Working with MockClassifierData objects¶
This brief tutorial will lay out the ideas behind our idq.io.MockClassifierData
objects and, in particular, how to configure them.
Contents
Architecture¶
The basic idea behind idq.io.MockClassifierData
is to simulate various “trigger streams”, each of which may be witnessed (imperfectly) by multiple auxiliary channels.
In this way, we can quickly specify correlated triggers between arbitrarily many auxiliary channels as well as specifying the ability of each aux channel to witness the signal.
Typically, we will generate something like several correlated channels between the target_channel and aux channels, with the aux channels containing some level of measurement error (called “jitters”). Each channel will additionally witness separate noise streams that are witnessed by each channel separately. In this way, we build up a mixture-model for the feature distributions actually observed.
idq.io.MockClassifierData
objects support a small number of columns (time, frequency, and snr) and synthetic triggers are generated assuming independnet distributions for each feature within each stream.
More complicated simulation algorithms could be developed in the future if the need appears, but for now this is thought to be sufficient.
Configuration¶
We configure idq.io.MockClassifierData
objects via a simple INI file.
Each section corresponds to a different stream of triggers and requires a few common options
rate is the Poisson rate of triggers in that stream, measured in Hz
frequency distribution is the distribution of frequencies in that stream
snr distribution is the distribution of snrs in that stream
Both frequency distribution and snr distribution follow a simple convetion. These are based off the scipy.stats.rv_continuous distributions in that any distribution available there is also available here. Users can specify which distribution they’d like to use and then a space-delimited list of all the necessary parameters for that distribution (see [scipy.stats docs](https://docs.scipy.org/doc/scipy/reference/stats.html)). Note, order matters for the parameters and they’re all expected to be floats. An example of this is included below.
The rest of the options in each section are interpreted as channel names. These are expected to follow another simple syntax similar to what is used for things like target_bounds in the main iDQ INI file. Specifically, each channel can specify “jitters” for each feature in that stream corresponding to the imperfect ability of that channel to witness that stream. These are specified via feature_name and then the standard deviation of a Gaussian jitter around the true feature’s value. To wit, if a channel specifies time 0.01 then the time features of the triggers from this stream associated with that channel will be given by the time of the actual triggers simulated for that stream plus random offsets drawn from a zero-mean Gaussian with standard deviation of 0.01 sec. Channels can specify jitters for multiple features by listing them on consecutive lines. If channels are included without specifying any jitters, they will witness that stream perfectly. Again, an example config file is provided below.:
[correlated stream]
rate = 0.1
frequency distribution = norm 300 50
snr distribution = pareto 3
### because both channels witness this stream, we add jitters to both
channel a =
time 0.001
frequency 5
snr 0.1
channel b =
time 0.010
frequency 1
snr 0.1
[noise for channel a]
rate = 1
frequency distribution = norm 500 100
snr distribution = pareto 4
### because only channel a witnesses this stream, we let it witness it perfectly
channel a =
[noise for channel b]
rate = 1
frequency distribution = norm 500 100
snr distribution = pareto 4
### because only channel b witnesses this stream, we let it witness it perfectly
channel b =
Usage¶
idq.io.MockClassifierData
can be used in both the batch and streaming pipelines just like any other idq.io.ClassifierData
.
It requires a single kwarg: config, which is the path to the config file described above.

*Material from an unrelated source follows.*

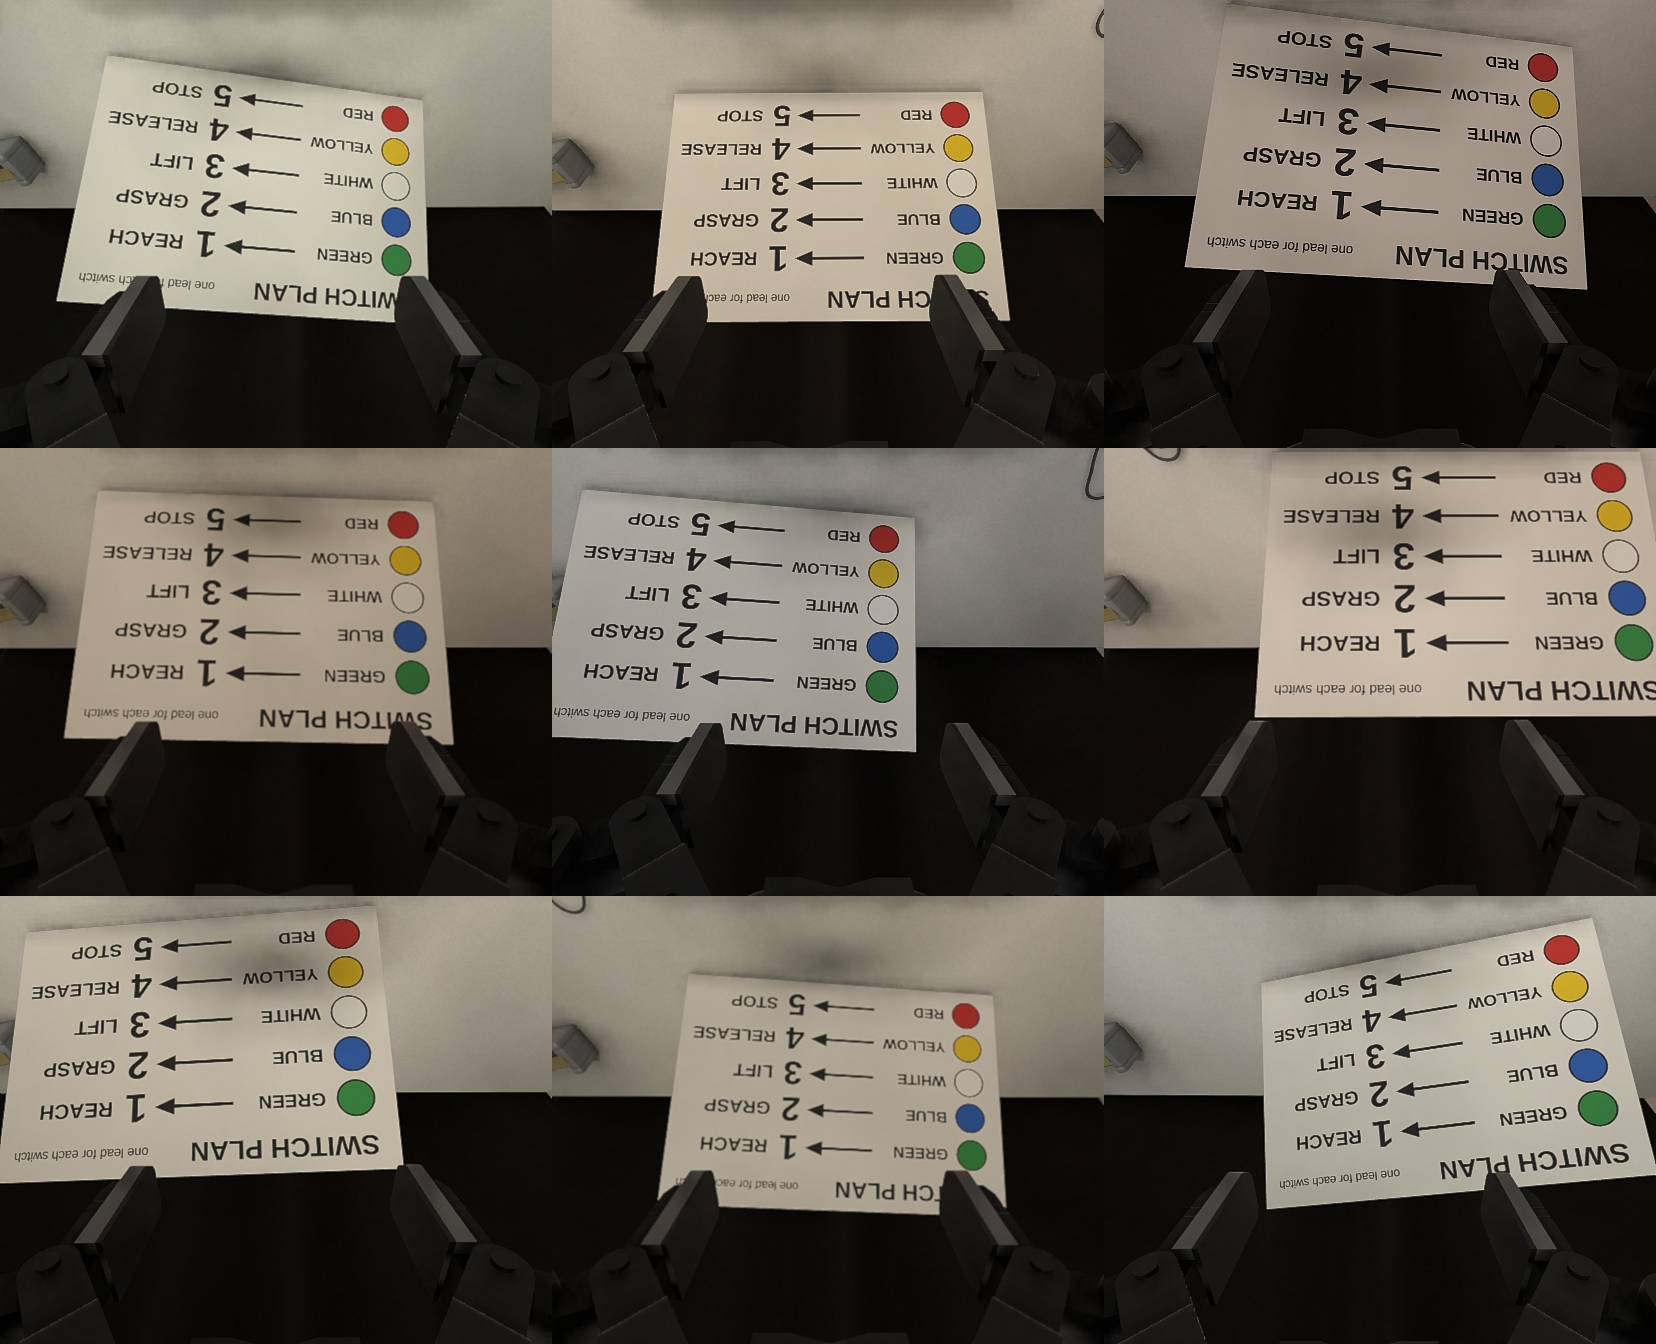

All data will be generated on-the-fly and cached in an intuitive way so that repeated calls to MockClassifierData.triggers returns reproducible results.
One might use idq.io.MockClassifierData
objects in several scenarios, such as
unit tests (need a source of triggers)
benchmarking * need a known “optimal solution” for classifier performance * latency measurements for passing data through the iDQ infrastructure
Dynamic Mock Classifier Data¶
idq.io.DynamicMockClassifierData
extends idq.io.UmbrellaClassifierData
to allow for time-varying correaltions.
Specifically, users must specify a single option in the INI file following our target_bounds syntax describing which idq.io.MockClassifierData
INI file to use and an associate time range.
For example:
[train data discovery]
flavor = DynamicMockClassifierData
time = time
configs = config1.ini -inf 10
config2.ini 10 100
config3.ini 100 +inf
Upon instantiation, a idq.io.MockClassifierData
object will be created for each relevant time segment, having been passed the appropriate config file.
We also explicitly check whether the specified segments overlap, raising a ValueError if that is found.
Users can specify as many or as few configs as they’d like.
idq.io.DynamicMockClassifierData
effectively reduces to idq.io.MockClassifierData
if users specify a single config with infinite range (-inf +inf).